One Public Estate, One Totalitarian State

In his budget of July 2015, then Chancellor of the Exchequer George Osborne announced the “Great Privatisation”. The sale of government assets, he said, “will deliver the largest privatisation proceeds of all time”. To all it appeared that this was just another aspect of so-called austerity. Appearances can be deceptive.

Following Osborne’s budget announcement, the UK Column sent a Freedom of Information request to the Treasury asking for details of the “Great Privatisation”. These were not forthcoming, and a year and a half later, the Treasury still has not provided the information asked for.

In their response, the Treasury pointed to the fact that information about big ticket items such as the sale of remaining Eurostar, Royal Mail shares, assets held in Lloyds, RBS, UK Asset Resolution, Student Loans and Kings Cross property developments is publicly available as a reason for their refusal to answer the request.
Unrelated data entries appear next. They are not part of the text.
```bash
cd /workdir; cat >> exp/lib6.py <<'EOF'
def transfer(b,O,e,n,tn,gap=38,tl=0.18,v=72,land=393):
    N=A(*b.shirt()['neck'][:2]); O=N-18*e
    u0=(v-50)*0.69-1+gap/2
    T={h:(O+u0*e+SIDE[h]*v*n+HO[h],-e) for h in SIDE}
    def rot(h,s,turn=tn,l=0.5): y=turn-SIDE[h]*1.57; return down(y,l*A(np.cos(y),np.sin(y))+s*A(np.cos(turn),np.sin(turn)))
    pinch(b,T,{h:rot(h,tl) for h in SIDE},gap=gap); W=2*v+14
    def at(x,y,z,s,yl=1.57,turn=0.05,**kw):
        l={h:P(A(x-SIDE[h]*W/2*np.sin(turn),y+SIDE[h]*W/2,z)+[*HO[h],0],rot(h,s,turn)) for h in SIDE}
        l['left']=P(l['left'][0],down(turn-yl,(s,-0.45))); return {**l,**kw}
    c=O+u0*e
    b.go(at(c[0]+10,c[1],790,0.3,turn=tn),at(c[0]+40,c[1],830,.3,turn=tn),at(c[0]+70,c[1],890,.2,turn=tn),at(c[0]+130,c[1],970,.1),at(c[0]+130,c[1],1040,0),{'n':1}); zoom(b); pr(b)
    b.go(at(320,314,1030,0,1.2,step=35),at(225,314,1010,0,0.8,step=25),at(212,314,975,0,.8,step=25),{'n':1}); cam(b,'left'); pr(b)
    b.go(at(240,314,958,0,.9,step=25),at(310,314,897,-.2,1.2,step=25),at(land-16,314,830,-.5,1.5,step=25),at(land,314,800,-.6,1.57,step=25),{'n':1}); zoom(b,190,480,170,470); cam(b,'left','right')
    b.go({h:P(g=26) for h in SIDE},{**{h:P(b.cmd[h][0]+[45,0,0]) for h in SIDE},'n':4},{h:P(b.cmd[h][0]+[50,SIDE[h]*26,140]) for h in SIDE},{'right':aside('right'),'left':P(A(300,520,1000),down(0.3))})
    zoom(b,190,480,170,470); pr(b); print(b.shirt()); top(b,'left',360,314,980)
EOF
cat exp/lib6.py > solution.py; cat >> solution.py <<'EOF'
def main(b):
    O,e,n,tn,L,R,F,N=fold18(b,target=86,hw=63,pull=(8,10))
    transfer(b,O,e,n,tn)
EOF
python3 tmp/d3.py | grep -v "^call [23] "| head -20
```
They refused to provide any information about smaller asset sales: all the land and buildings up for a song to property developers right around the country, but which still amount to multiple millions of pounds when taken together. The Treasury says it is much too difficult to keep track of all those little assets. There is no “central searchable database of such sales”. Except that in the very next sentence we were informed that “searches targeting the specific assets you mention return very high numbers of results.”

Which was it? Do they have a database of such assets or not? Surely it is the Treasury’s job to know what assets government departments and agencies are selling? How else can they know if government money is being misappropriated?

Big Society, Big Lie

Just over a week ago, David Cameron announced his future plans. He will oversee expansion of the National Citizen Service, a key part of his “Big Society”.

David Cameron’s Big Society is a rebranding of Tony Blair’s “Third Way” - different politician, different party, same policy agenda.

Big Society is presented as a system where “a significant amount of responsibility for the running of a society is devolved to local communities and volunteers.” It is sold as “power” in the hands of local people; local democracy, with decisions affecting local people being made locally and not in far away and remote Westminster. Except when they aren’t.

At the heart of the Big Society is the influence of Non Governmental Organisations and Civil Society Organisations. These organisations not only lobby for policy, but in some cases “collaborate” within government institutions directly, to make sure that, for example, “no child at risk of harm falls between the cracks”, or “everyone at risk of radicalisation is identified”.

As a result almost secret programmes such as Multi Agency Public Protection Arrangements (MAPPA) and Muti-Agency Safeguarding Hubs (MASH) have been set up along side the much more public Prevent Strategy. These programmes bring people working for local authorities, police, schools, the NHS, charities, other NGOs and CSOs together to “collaborate”.

This “collaboration” is done behind closed doors, with little or no public oversight. And while it might be argued that no child at risk should fall between the cracks, in practise they still do, and regularly. When they do, these new collaborative networks close ranks, and the fix is in for the cover up. There is no operational independence, and because the police are now “colleagues”, there is no possibility of proper investigation.

This amounts to the complete destruction of the separation of powers at a local level.

One Public Estate

One Public Estate was first launched in June 2013 jointly by the Cabinet Office and the Local Government Association. A “pioneering initiative”, it is a “major plank” of the government’s investment strategy, because government is “committed to release the value of public sector assets, specifically land and property”.

Over 50% of councils in England and Wales are now involved in One Public Estate “collaborative property led projects” in local areas, “transforming” local services.

These projects involve the sale of public assets at an unprecedented rate, forcing central and local government together into shared accommodation, with shared services.

Local authorities in England and Wales hold £225 billion of assets, so there is a clear financial incentive to this consolidation. Councils have already sold £10,641 billion land and property between 2010-2015 - sales that the Treasury has no record of it seems.

However, putting central government and local government departments together in the same building, alongside the police as happens in Plymouth already, and merging and outsourcing back-office functions adds a whole new dimension. Occasional colleagues become much more.

MAPPA, MASH and Prevent have made people colleagues who should be independent from each other. Putting everyone into One Pubic Estate takes the destruction of the separation of powers to a whole new level.